Dealing with Difficult Representatives
Insurance Representative:
“I’m sorry, but your medication isn’t covered because it’s not medically necessary.”
Patient:
“My doctor documented the medical necessity in the prior authorization and included supporting records. Can you please tell me exactly what criteria were used to make that determination?”
Representative:
“It’s just not something your plan covers. You can always try a different medication.”
Patient:
“I understand, but I’d like clarification. Could you please read me the policy language or clinical criteria your plan used to deny this medication? I need that information for my appeal.”
Representative:
“Well, even if you appeal, these decisions rarely get overturned.”
Patient:
“I appreciate your honesty, but I’m aware that appeals are my right under federal law and that many denials are overturned once proper documentation is reviewed. Please send me the denial letter and criteria in writing so I can move forward.”
Representative:
“It looks like your doctor didn’t complete the prior authorization correctly.”
Patient:
“Thank you for letting me know. Could you please specify which section or form was incomplete so I can have my provider address it directly? I’d also like the fax number or online portal where resubmissions should be sent.”
Representative:
“I can’t guarantee it’ll make a difference.”
Patient:
“I understand you can’t guarantee an outcome, but accuracy and documentation do make a difference. I’d appreciate a reference number for this call so I can note it in my records.”
Representative:
“Is there anything else I can help you with today?”
Patient:
“Yes — please confirm that a written denial letter will be mailed or available in my portal within 72 hours, and that it includes the reason for denial and my appeal rights under Medicare regulations.”
This approach helps you:
Stay calm and fact-focused — gaslighting loses power when you don’t react emotionally.

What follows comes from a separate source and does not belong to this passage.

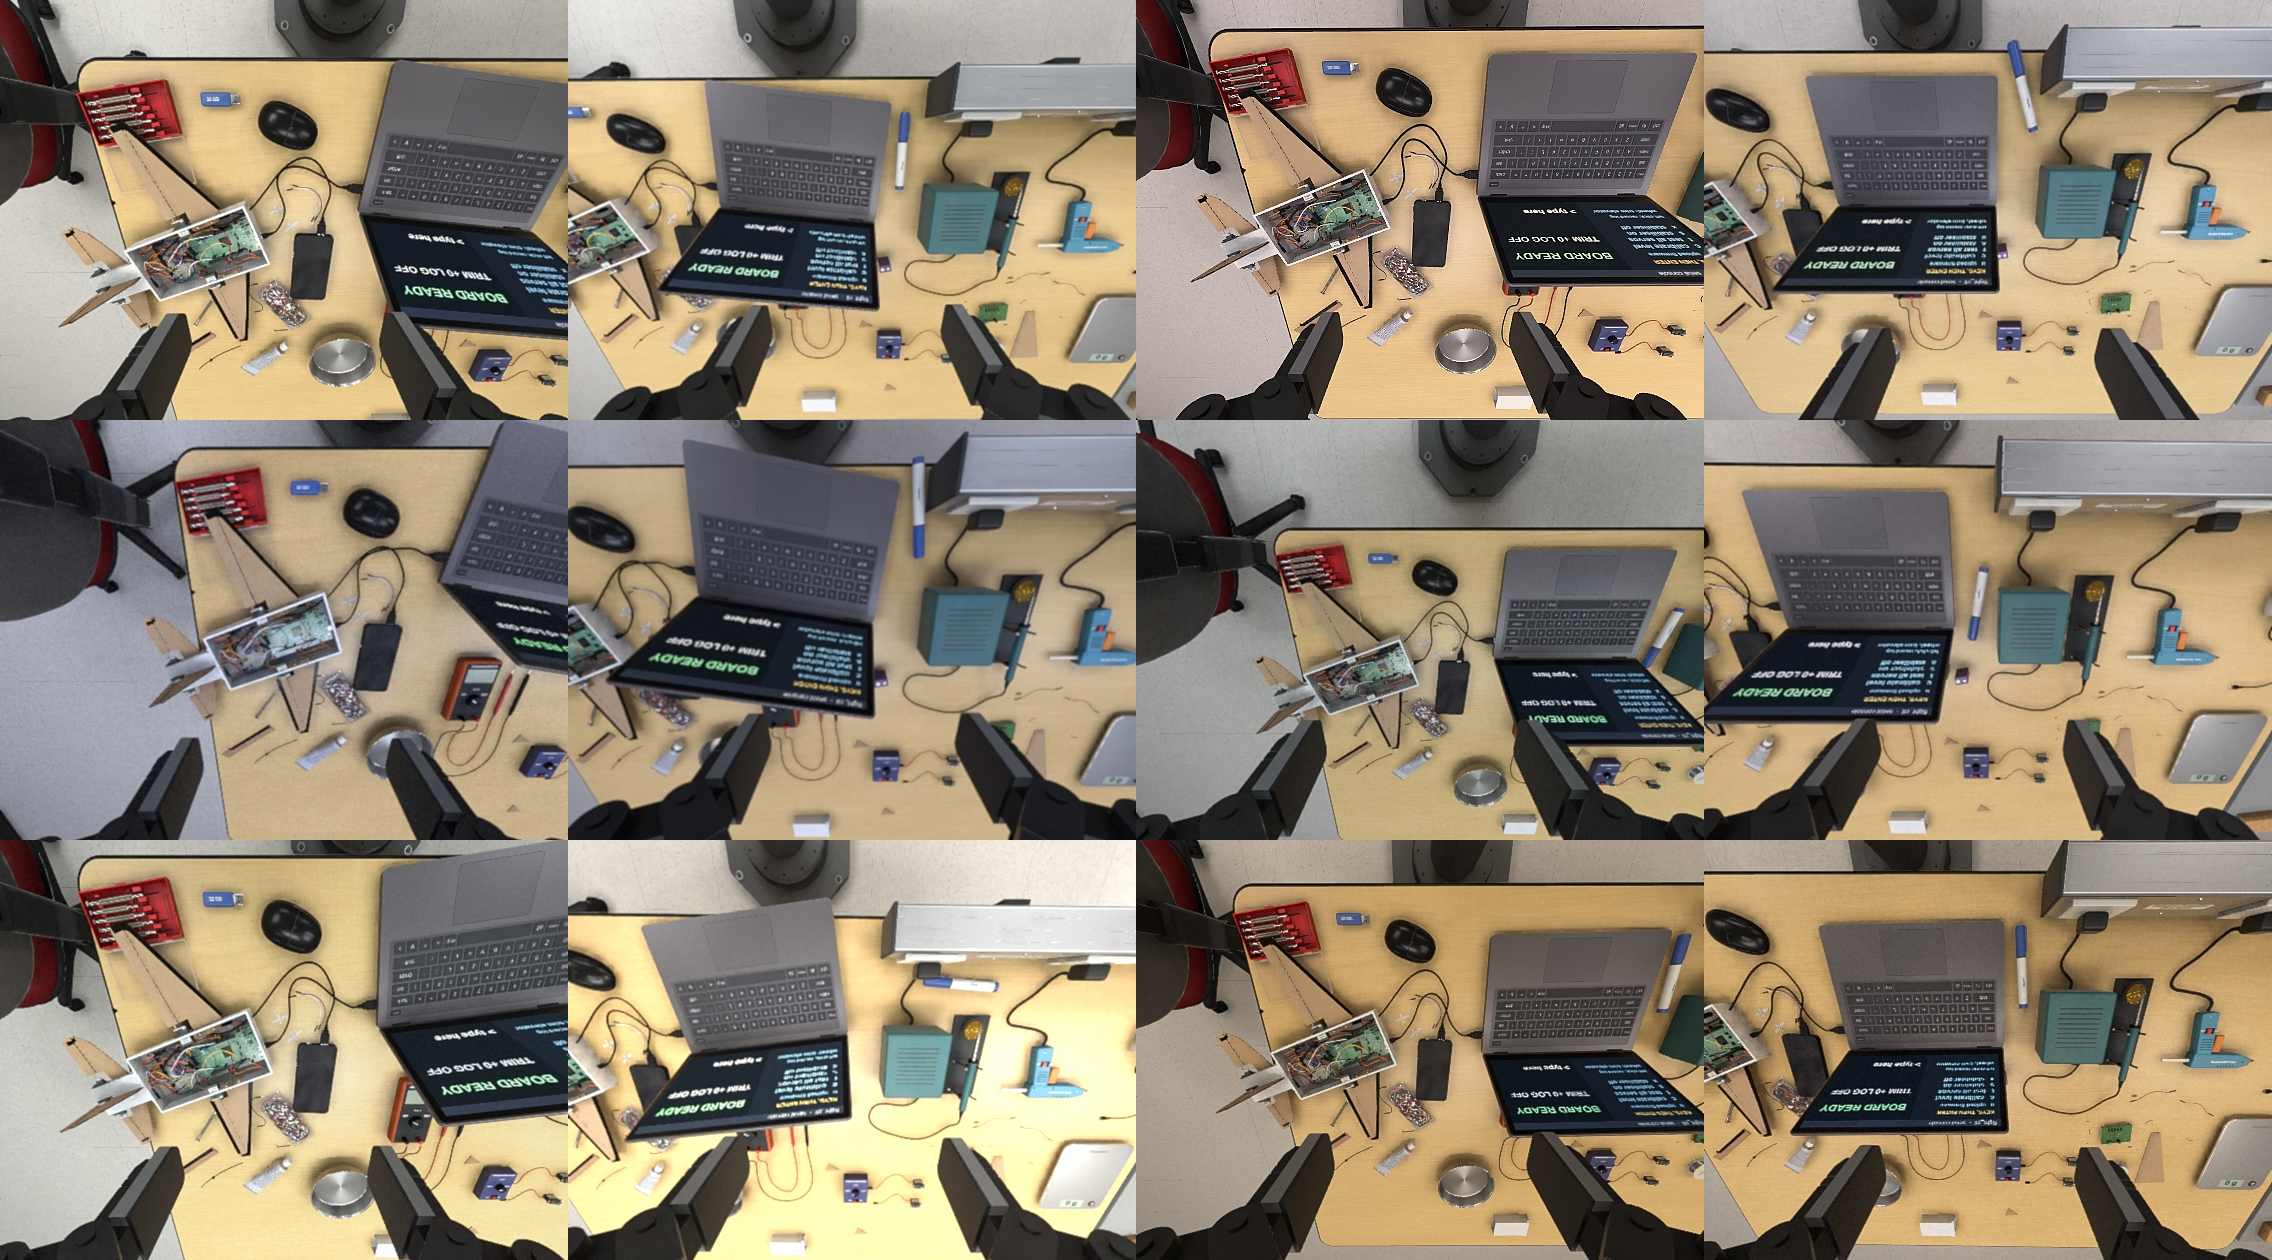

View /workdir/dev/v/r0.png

Shift the burden back to the insurer — they must prove why something isn’t covered.
Document everything — every call, date, name, and quote builds your paper trail.
Assert your rights — you remind them you know the system and will follow through.
Always get names and reference numbers.
(“Thank you. Can you please spell your name for my notes and give me a reference number for this call?”)
Request written confirmation.
If they say “it’s not covered,” you have the right to see that policy in writing.
Don’t let them minimize your right to appeal.
If they discourage you, remind them appeals are federally protected.
Be polite, but assertive.
You’re not being rude — you’re being thorough.
Use scripts like this as a template.
Keep one next to your phone or in your AKG Advocacy “Insurance Call Log.”
💬 “Gaslighting only works when you start to doubt yourself.
You know your coverage, your care, and your rights — don’t let them convince you otherwise.”